Moving, didactic and unsurprising.  The film suffers from what I call the Milk syndrome, a heartfelt fealty to its subject so strong it obliterates any sense of authenticity.  Martin Luther King (David Oyelowo) is etched in marble, and marble is both beautiful and boring.  While the film is occasionally poignant, we are left with its one-dimensional hero, colorless acolytes (Coretta Scott King and everyone who works with King) and cartoonish villains (Tom Wilkinson’s LBJ and Dylan Baker’s Herbert Hoover are particularly ridiculous).

The film’s best moments come when King is not ennobled, but crafty, as when he explains to two Selma locals why he needs to elicit violent repression from the authorities for publicity purposes; King as tactician is just more interesting than King as emblem.

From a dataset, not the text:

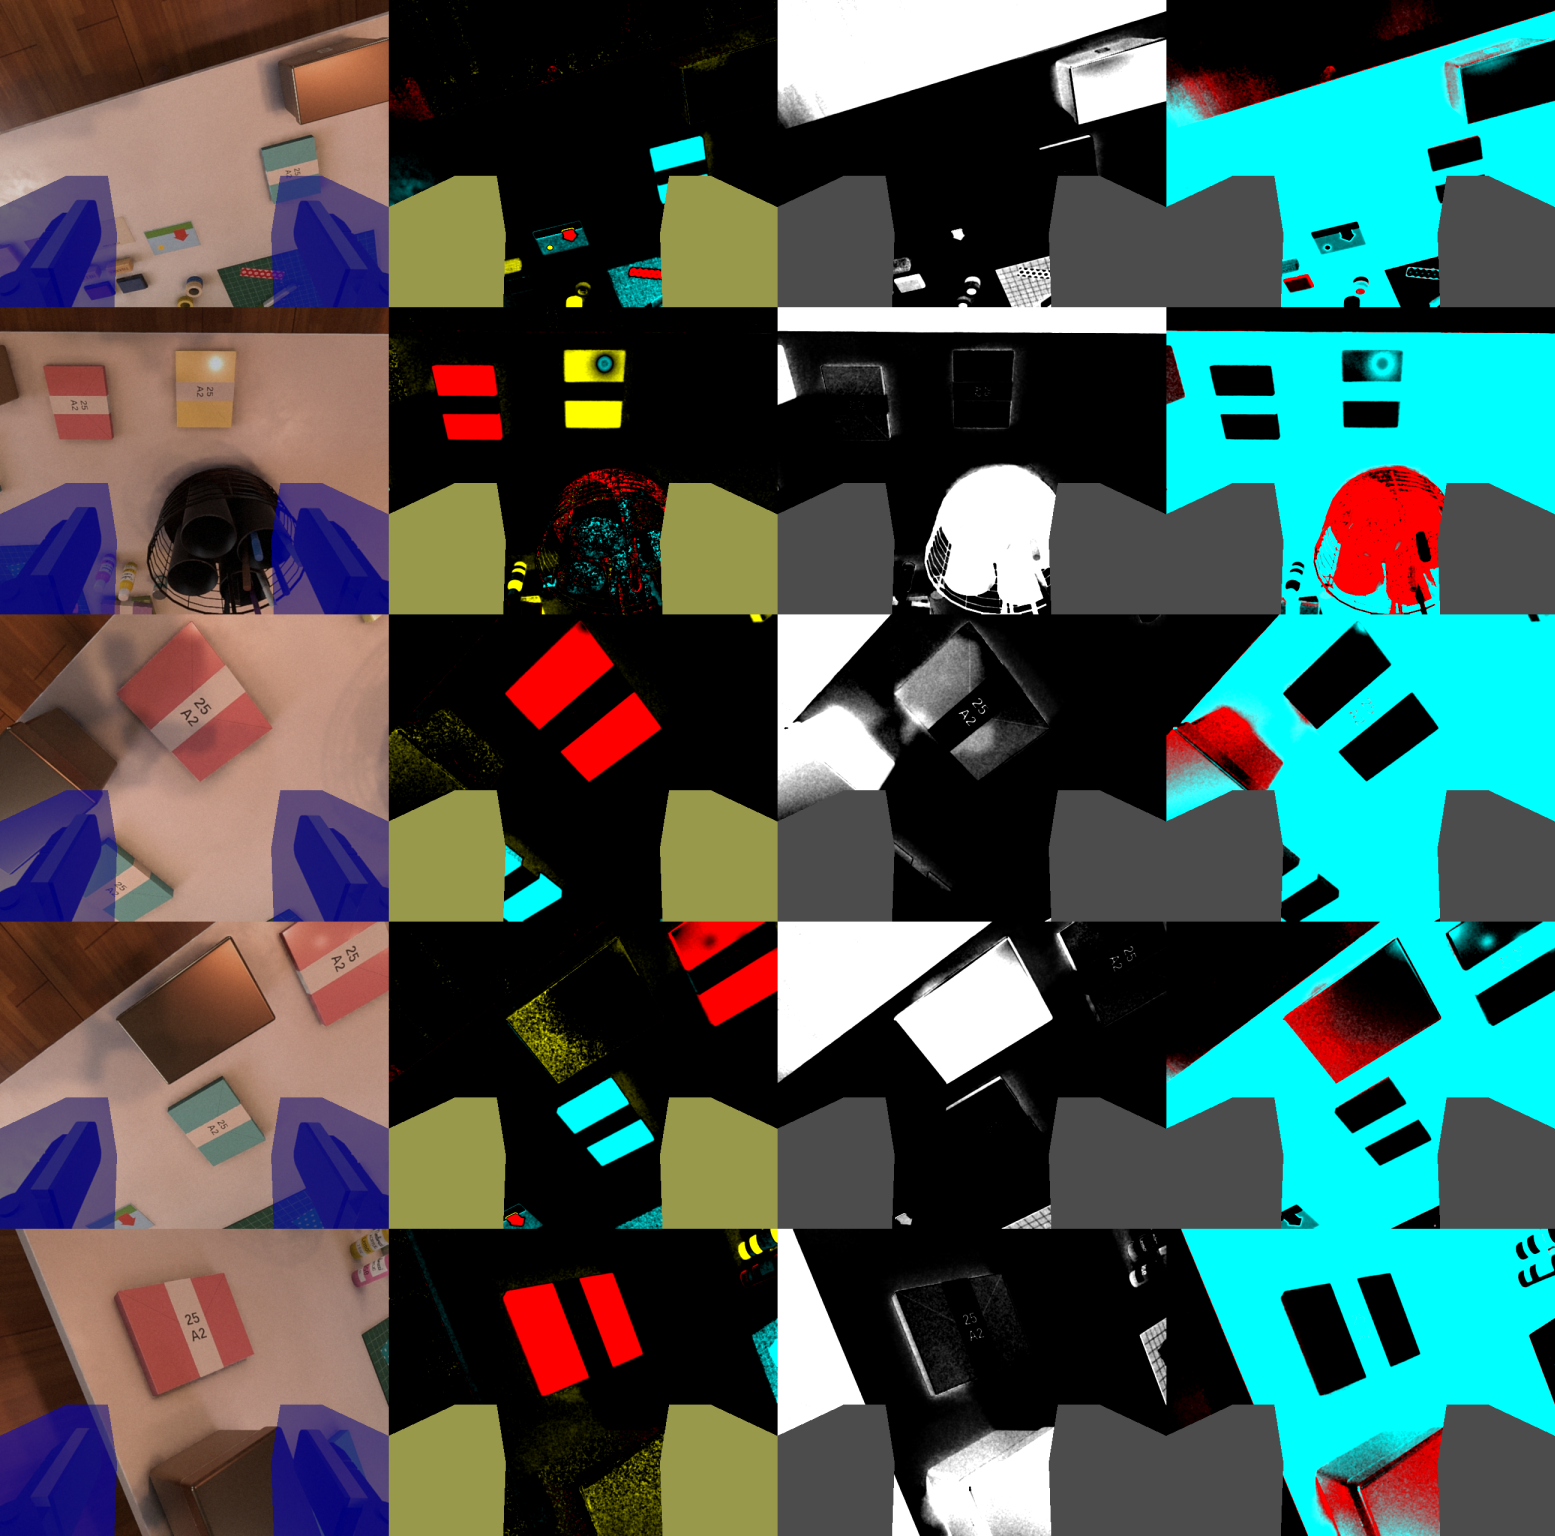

The worst moments come in quiet discussions, where the activists trade speeches littered with biblical passages and maxims like “eyes on the prize.” There are too many long sermons provided to educate an audience director-writer Ana DuVernay doesn’t trust (a conversation between Coretta and her husband about his infidelities has a reserved dignity that is otherworldly).

In a film punctuated by Oyelowo’s expert recitations of King’s actual speeches, the effect is tiresome.  The characters are in the middle of a pressure-cooker maelstrom, uncertain as to which road to take, hemmed in by any number of political and social forces, and beset by violence at any turn.  Yet, they are reduced to the roles of resolute and/or suffering nobles.  When one black man wants to go get his gun after the marchers have been brutally bloodied, he is met with a sermon on the foolhardiness of his instincts and its effect on their historic struggle.  After an ass-beating, it’s a rare man who can summon a soliloquy.

The film is beautifully photographed. Cinematographer Bradford Young (who, in A Most Violent Year, captured early 80s NYC) employs a lyrical, classic style he describes as a “period, Kodachrome-esque look.”  The effect creates memorable moments, some stunning.

But pretty isn’t enough.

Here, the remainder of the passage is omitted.